Tongue-clicking noises of disapproval, eyes rolled toward the heavens.

“These modern-day girls, what to do?”

“In my time we couldn’t even look at boys.”

“My mother would have beaten me to death. Home and school and back again. That was it. Now they are going wild. One has to be so careful with girls. I never let my Shalini anywhere near that one. Cheap girls like that only ruin the others.”

They stop suddenly, remembering Puime and me with our ears open wide in their midst. I know the girl they are talking about. What happened to her? I know it has something to do with what has just happened to me, which is called “falling off the jambu tree,” for the bright red fruit of the jambu. It has to do with boys and maybe even something to do with what happens to me when Samson catches me alone, something bad and secret for which only a girl is responsible, for which a girl always has to pay. I know that these women will not keep the secret. By tomorrow, the girl’s reputation will be dust. Even her marriage will not protect her from the barbs of gossip. Shame is female; shame is the price I must pay for this body.
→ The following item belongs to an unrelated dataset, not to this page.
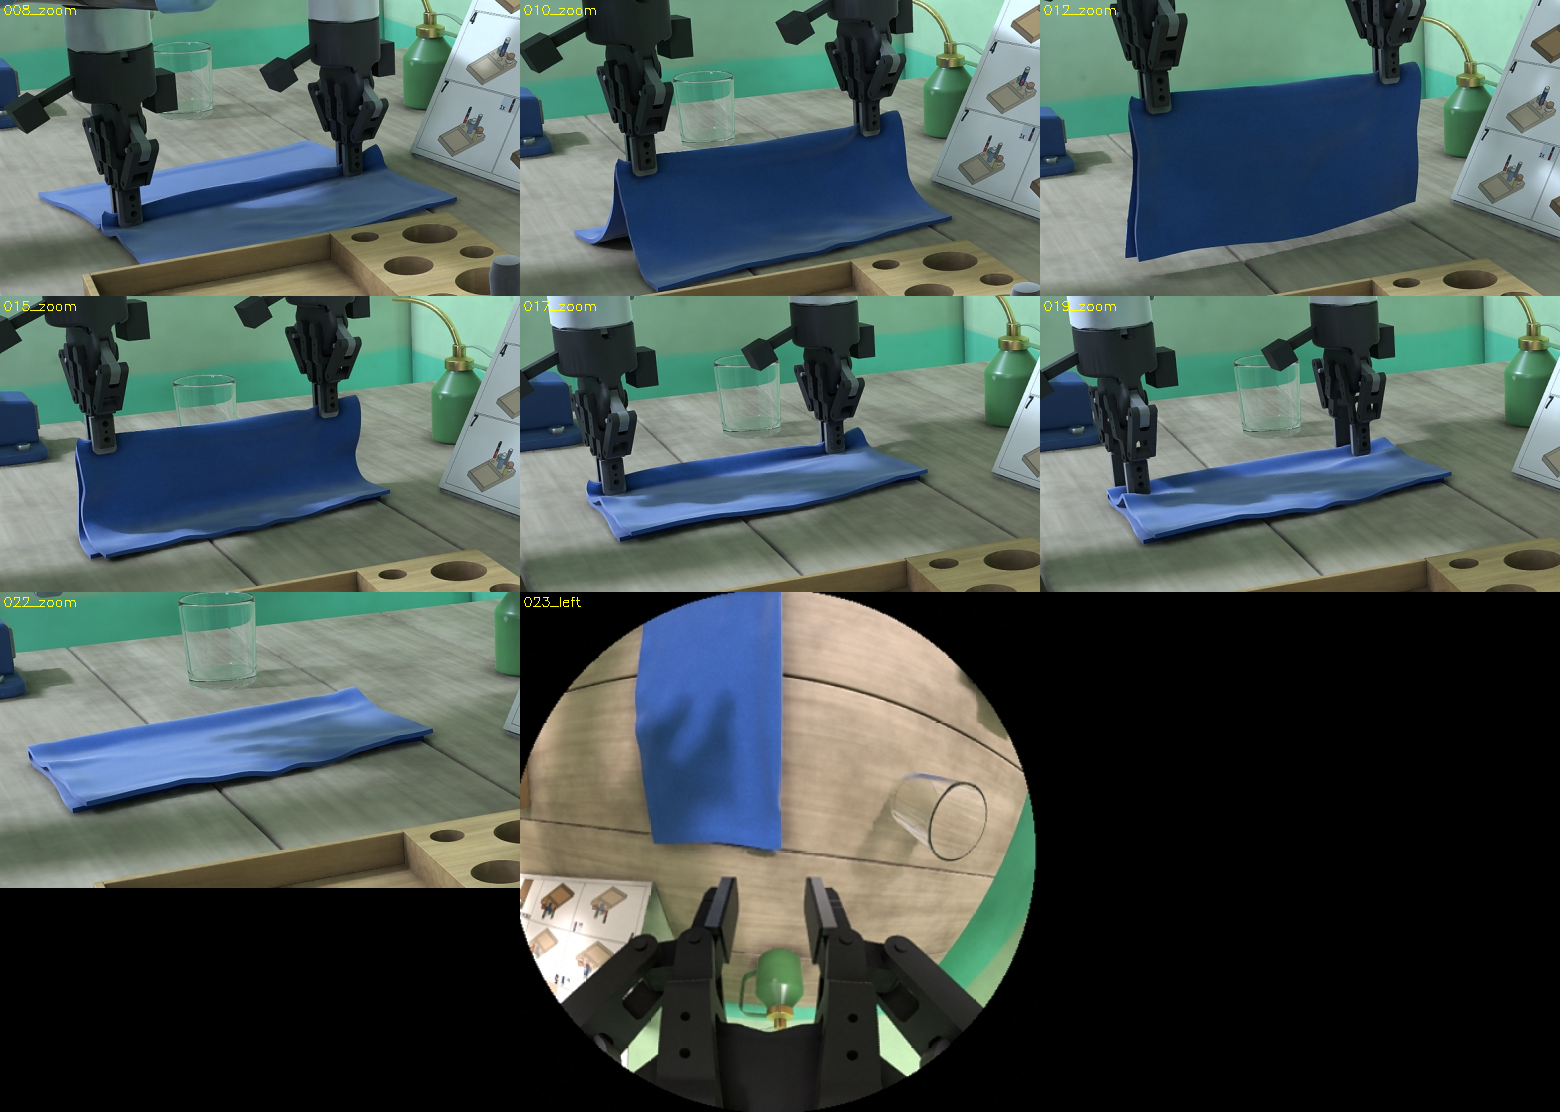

The fabric of my white dress is suddenly cloying.

Amma says, “Why don’t you two go to your room.” We slip out. Climbing the stairs, Puime whispers, “God, when I grow up, I’m going to drink arrack in the garden with the men. I’m not going to sit around drinking lime juice and gossiping about every single person.”

I nod. I feel as though I have watched an execution.

*

After school we go to Puime’s house. In the kitchen her mother is wearing just a sari blouse and her father’s old sarong, her hair pulled into a messy bun at the nape of her neck. She is fleshy, rounded, jiggly, and maternal in a way I long for. She grabs Puime, gives her a loud sucking kiss on the forehead, and then turns to kiss me on both cheeks.

Puime groans and wrinkles her nose. “Ammie, what are you wearing?”

“What? You don’t like it?”

“Is that Thatha’s old sarong?”

“Yes, child, why can’t I use it? Waste not, want not, isn’t it?”

She pours batter into the small curved hopper pan, turns it deftly so that the liquid coats the rounded surface, breaks an egg into the middle of it, says, “Sit and eat. Now while they’re still hot-hot. Otherwise it’s useless. Here, have with this seeni sambol, a little bit of kata sambol.”